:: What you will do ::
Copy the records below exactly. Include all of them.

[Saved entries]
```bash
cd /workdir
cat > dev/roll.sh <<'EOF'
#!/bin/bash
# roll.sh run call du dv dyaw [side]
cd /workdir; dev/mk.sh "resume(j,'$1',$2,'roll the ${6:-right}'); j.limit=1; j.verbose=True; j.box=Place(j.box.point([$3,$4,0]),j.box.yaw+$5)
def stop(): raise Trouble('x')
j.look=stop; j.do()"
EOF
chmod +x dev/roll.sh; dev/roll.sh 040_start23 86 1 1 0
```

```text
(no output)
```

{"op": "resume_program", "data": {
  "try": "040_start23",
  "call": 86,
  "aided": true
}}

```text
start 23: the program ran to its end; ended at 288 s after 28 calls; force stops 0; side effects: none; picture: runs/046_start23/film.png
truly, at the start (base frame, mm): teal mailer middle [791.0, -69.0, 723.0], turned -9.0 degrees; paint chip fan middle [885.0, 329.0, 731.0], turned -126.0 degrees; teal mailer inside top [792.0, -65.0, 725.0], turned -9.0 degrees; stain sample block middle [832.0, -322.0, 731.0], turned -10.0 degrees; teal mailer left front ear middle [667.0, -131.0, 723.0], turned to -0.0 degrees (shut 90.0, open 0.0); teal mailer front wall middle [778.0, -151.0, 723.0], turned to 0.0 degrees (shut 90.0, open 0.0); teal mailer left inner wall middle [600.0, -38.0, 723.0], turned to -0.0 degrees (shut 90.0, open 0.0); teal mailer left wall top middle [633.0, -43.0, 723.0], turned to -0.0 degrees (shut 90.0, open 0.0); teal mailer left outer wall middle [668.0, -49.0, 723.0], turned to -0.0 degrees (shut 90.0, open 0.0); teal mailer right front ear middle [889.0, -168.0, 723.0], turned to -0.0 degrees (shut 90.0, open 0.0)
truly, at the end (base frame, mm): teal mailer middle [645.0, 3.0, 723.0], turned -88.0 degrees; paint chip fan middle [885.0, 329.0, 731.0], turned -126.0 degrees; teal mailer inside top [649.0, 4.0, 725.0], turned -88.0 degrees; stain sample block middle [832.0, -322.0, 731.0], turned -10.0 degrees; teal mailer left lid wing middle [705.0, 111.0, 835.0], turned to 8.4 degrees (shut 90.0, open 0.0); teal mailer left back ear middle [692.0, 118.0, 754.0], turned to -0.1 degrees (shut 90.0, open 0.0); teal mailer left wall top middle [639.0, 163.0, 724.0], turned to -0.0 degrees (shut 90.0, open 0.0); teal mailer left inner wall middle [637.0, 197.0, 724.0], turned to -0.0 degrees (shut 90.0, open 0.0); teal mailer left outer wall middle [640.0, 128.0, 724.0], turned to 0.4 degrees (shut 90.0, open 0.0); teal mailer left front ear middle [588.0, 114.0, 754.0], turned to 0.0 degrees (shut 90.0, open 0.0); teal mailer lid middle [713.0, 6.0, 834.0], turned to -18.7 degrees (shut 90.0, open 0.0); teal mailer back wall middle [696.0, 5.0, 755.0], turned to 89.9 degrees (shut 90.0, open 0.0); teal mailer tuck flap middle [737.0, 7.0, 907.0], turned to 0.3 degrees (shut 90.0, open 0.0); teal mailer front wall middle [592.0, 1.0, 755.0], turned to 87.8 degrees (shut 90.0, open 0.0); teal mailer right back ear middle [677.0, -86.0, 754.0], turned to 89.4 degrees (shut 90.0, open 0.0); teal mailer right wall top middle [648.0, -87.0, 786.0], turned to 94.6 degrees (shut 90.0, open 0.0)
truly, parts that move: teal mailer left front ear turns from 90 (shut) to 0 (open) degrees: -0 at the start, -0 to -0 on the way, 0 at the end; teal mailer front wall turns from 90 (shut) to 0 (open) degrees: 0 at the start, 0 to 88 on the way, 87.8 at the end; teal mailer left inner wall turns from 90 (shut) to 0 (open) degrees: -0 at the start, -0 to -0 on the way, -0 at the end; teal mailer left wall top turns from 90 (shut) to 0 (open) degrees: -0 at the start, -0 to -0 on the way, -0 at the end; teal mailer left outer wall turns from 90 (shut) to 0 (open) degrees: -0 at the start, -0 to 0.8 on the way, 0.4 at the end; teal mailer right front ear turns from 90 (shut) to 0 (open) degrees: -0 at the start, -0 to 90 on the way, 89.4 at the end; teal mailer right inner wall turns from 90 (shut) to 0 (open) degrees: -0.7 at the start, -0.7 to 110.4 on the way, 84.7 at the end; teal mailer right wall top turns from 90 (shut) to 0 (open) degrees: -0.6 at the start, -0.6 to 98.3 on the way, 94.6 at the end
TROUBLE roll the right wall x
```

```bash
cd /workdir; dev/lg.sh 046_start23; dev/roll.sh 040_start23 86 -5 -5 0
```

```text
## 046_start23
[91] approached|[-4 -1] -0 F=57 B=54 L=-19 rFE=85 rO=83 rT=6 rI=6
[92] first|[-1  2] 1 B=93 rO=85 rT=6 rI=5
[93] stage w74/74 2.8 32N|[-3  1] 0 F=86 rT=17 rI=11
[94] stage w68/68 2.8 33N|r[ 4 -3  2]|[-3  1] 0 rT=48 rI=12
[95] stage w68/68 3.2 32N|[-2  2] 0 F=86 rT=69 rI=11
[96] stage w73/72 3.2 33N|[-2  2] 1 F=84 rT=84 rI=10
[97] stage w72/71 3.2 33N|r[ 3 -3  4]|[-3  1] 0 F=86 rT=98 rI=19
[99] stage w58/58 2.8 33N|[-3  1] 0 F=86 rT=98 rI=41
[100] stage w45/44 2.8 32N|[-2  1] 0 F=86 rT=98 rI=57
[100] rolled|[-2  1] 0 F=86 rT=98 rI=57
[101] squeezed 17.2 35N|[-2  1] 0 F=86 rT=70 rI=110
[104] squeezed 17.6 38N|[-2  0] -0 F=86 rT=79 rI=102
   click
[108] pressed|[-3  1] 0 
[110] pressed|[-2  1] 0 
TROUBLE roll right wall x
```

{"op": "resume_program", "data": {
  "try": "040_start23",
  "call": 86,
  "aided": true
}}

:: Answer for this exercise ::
```bash
cd /workdir
cat > dev/roll.sh <<'EOF'
#!/bin/bash
# roll.sh run call du dv dyaw [side]
cd /workdir; dev/mk.sh "resume(j,'$1',$2,'roll the ${6:-right}'); j.limit=1; j.verbose=True; j.box=Place(j.box.point([$3,$4,0]),j.box.yaw+$5)
def stop(): raise Trouble('x')
j.look=stop; j.do()"
EOF
chmod +x dev/roll.sh; dev/roll.sh 040_start23 86 1 1 0
```

```text
(no output)
```

{"op": "resume_program", "data": {
  "try": "040_start23",
  "call": 86,
  "aided": true
}}

```text
start 23: the program ran to its end; ended at 288 s after 28 calls; force stops 0; side effects: none; picture: runs/046_start23/film.png
truly, at the start (base frame, mm): teal mailer middle [791.0, -69.0, 723.0], turned -9.0 degrees; paint chip fan middle [885.0, 329.0, 731.0], turned -126.0 degrees; teal mailer inside top [792.0, -65.0, 725.0], turned -9.0 degrees; stain sample block middle [832.0, -322.0, 731.0], turned -10.0 degrees; teal mailer left front ear middle [667.0, -131.0, 723.0], turned to -0.0 degrees (shut 90.0, open 0.0); teal mailer front wall middle [778.0, -151.0, 723.0], turned to 0.0 degrees (shut 90.0, open 0.0); teal mailer left inner wall middle [600.0, -38.0, 723.0], turned to -0.0 degrees (shut 90.0, open 0.0); teal mailer left wall top middle [633.0, -43.0, 723.0], turned to -0.0 degrees (shut 90.0, open 0.0); teal mailer left outer wall middle [668.0, -49.0, 723.0], turned to -0.0 degrees (shut 90.0, open 0.0); teal mailer right front ear middle [889.0, -168.0, 723.0], turned to -0.0 degrees (shut 90.0, open 0.0)
truly, at the end (base frame, mm): teal mailer middle [645.0, 3.0, 723.0], turned -88.0 degrees; paint chip fan middle [885.0, 329.0, 731.0], turned -126.0 degrees; teal mailer inside top [649.0, 4.0, 725.0], turned -88.0 degrees; stain sample block middle [832.0, -322.0, 731.0], turned -10.0 degrees; teal mailer left lid wing middle [705.0, 111.0, 835.0], turned to 8.4 degrees (shut 90.0, open 0.0); teal mailer left back ear middle [692.0, 118.0, 754.0], turned to -0.1 degrees (shut 90.0, open 0.0); teal mailer left wall top middle [639.0, 163.0, 724.0], turned to -0.0 degrees (shut 90.0, open 0.0); teal mailer left inner wall middle [637.0, 197.0, 724.0], turned to -0.0 degrees (shut 90.0, open 0.0); teal mailer left outer wall middle [640.0, 128.0, 724.0], turned to 0.4 degrees (shut 90.0, open 0.0); teal mailer left front ear middle [588.0, 114.0, 754.0], turned to 0.0 degrees (shut 90.0, open 0.0); teal mailer lid middle [713.0, 6.0, 834.0], turned to -18.7 degrees (shut 90.0, open 0.0); teal mailer back wall middle [696.0, 5.0, 755.0], turned to 89.9 degrees (shut 90.0, open 0.0); teal mailer tuck flap middle [737.0, 7.0, 907.0], turned to 0.3 degrees (shut 90.0, open 0.0); teal mailer front wall middle [592.0, 1.0, 755.0], turned to 87.8 degrees (shut 90.0, open 0.0); teal mailer right back ear middle [677.0, -86.0, 754.0], turned to 89.4 degrees (shut 90.0, open 0.0); teal mailer right wall top middle [648.0, -87.0, 786.0], turned to 94.6 degrees (shut 90.0, open 0.0)
truly, parts that move: teal mailer left front ear turns from 90 (shut) to 0 (open) degrees: -0 at the start, -0 to -0 on the way, 0 at the end; teal mailer front wall turns from 90 (shut) to 0 (open) degrees: 0 at the start, 0 to 88 on the way, 87.8 at the end; teal mailer left inner wall turns from 90 (shut) to 0 (open) degrees: -0 at the start, -0 to -0 on the way, -0 at the end; teal mailer left wall top turns from 90 (shut) to 0 (open) degrees: -0 at the start, -0 to -0 on the way, -0 at the end; teal mailer left outer wall turns from 90 (shut) to 0 (open) degrees: -0 at the start, -0 to 0.8 on the way, 0.4 at the end; teal mailer right front ear turns from 90 (shut) to 0 (open) degrees: -0 at the start, -0 to 90 on the way, 89.4 at the end; teal mailer right inner wall turns from 90 (shut) to 0 (open) degrees: -0.7 at the start, -0.7 to 110.4 on the way, 84.7 at the end; teal mailer right wall top turns from 90 (shut) to 0 (open) degrees: -0.6 at the start, -0.6 to 98.3 on the way, 94.6 at the end
TROUBLE roll the right wall x
```

```bash
cd /workdir; dev/lg.sh 046_start23; dev/roll.sh 040_start23 86 -5 -5 0
```

```text
## 046_start23
[91] approached|[-4 -1] -0 F=57 B=54 L=-19 rFE=85 rO=83 rT=6 rI=6
[92] first|[-1  2] 1 B=93 rO=85 rT=6 rI=5
[93] stage w74/74 2.8 32N|[-3  1] 0 F=86 rT=17 rI=11
[94] stage w68/68 2.8 33N|r[ 4 -3  2]|[-3  1] 0 rT=48 rI=12
[95] stage w68/68 3.2 32N|[-2  2] 0 F=86 rT=69 rI=11
[96] stage w73/72 3.2 33N|[-2  2] 1 F=84 rT=84 rI=10
[97] stage w72/71 3.2 33N|r[ 3 -3  4]|[-3  1] 0 F=86 rT=98 rI=19
[99] stage w58/58 2.8 33N|[-3  1] 0 F=86 rT=98 rI=41
[100] stage w45/44 2.8 32N|[-2  1] 0 F=86 rT=98 rI=57
[100] rolled|[-2  1] 0 F=86 rT=98 rI=57
[101] squeezed 17.2 35N|[-2  1] 0 F=86 rT=70 rI=110
[104] squeezed 17.6 38N|[-2  0] -0 F=86 rT=79 rI=102
   click
[108] pressed|[-3  1] 0 
[110] pressed|[-2  1] 0 
TROUBLE roll right wall x
```

{"op": "resume_program", "data": {
  "try": "040_start23",
  "call": 86,
  "aided": true
}}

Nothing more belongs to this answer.